Allergy Myths

Allergy Treatment

Home Incase of Allergy Management Allergy Treatment

  • Avoiding exposure
  • Medications
  • Allergen immunotherapy

Good allergy treatment is based on the results of your allergy tests, your medical history, and the severity of your symptoms. Reducing/avoiding exposure to allergens, taking medication in case of an attack or becoming desensitized (allergy shots): these are the main solutions at your disposal.

Reducing/avoiding exposure to allergens

Measures to evict allergens are generally the first step in the fight against the symptoms of allergy: by eliminating as far as possible contact with the allergen, the onset of symptoms is limited. With many allergens, particularly those in the air or environment, it is impossible to stop allergen exposure altogether. Hopefully, avoidance techniques can improve symptoms, but medicines are often needed (especially with eczema, atopic asthma and hay fever) to provide symptom control.


Prescribed as a first line treatment, they reduce the severity of symptoms, as and when they occur, without however “curing” the allergy.

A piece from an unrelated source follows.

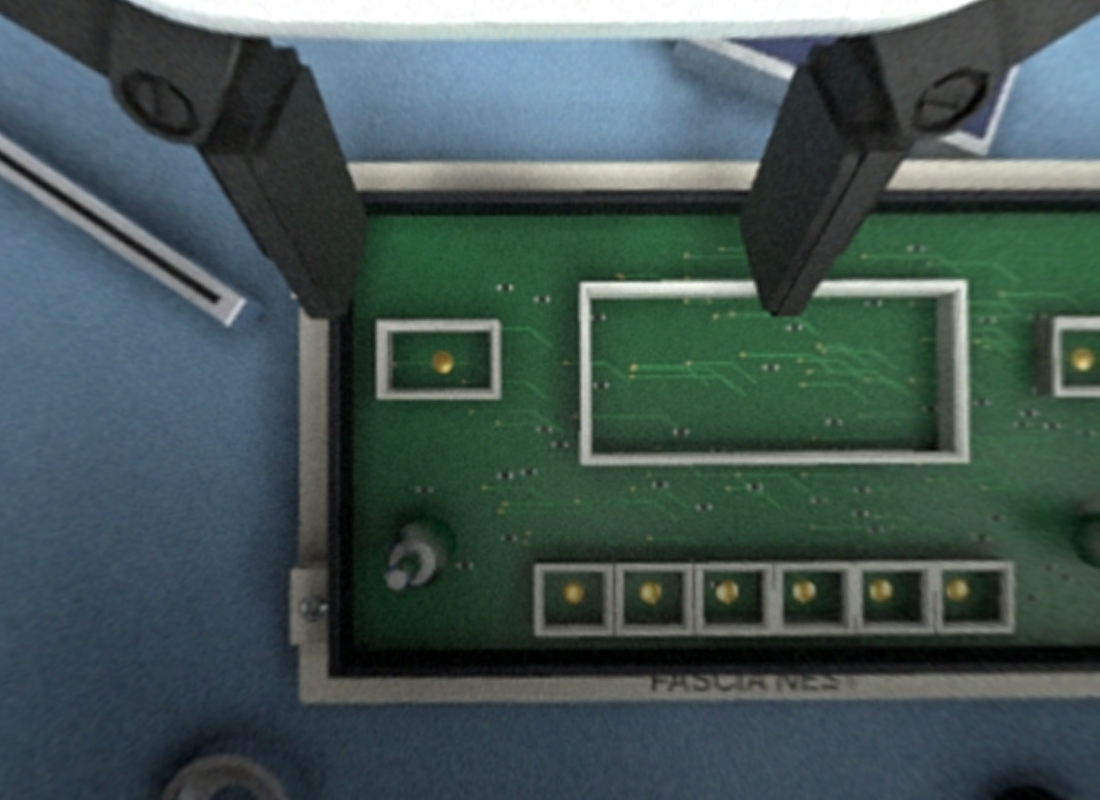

Using treatments as prescribed can show a huge change in a patient's health, mood and development once the medication or treatment routine is working to control the symptoms. Improvements are seen because the treatment prevents the allergy symptoms from starting, or reduces the severity of the symptoms.

Antihistamines and decongestants are the most common medicines used for allergies. Antihistamines help relieve rashes and hives, as well as sneezing, itching, and runny nose. Decongestant pills, sprays, and nose drops reduce stuffiness by shrinking swollen membranes in the nose.

Allergen Immunotherapy

It is the only treatment of the “cause” of the allergy. When it is not possible to avoid your allergens and treatment with medications alone does not solve the problem, Allergen Immunotherapy can often prevent allergy symptoms. It involves giving a person increasingly higher doses of their allergen overtime.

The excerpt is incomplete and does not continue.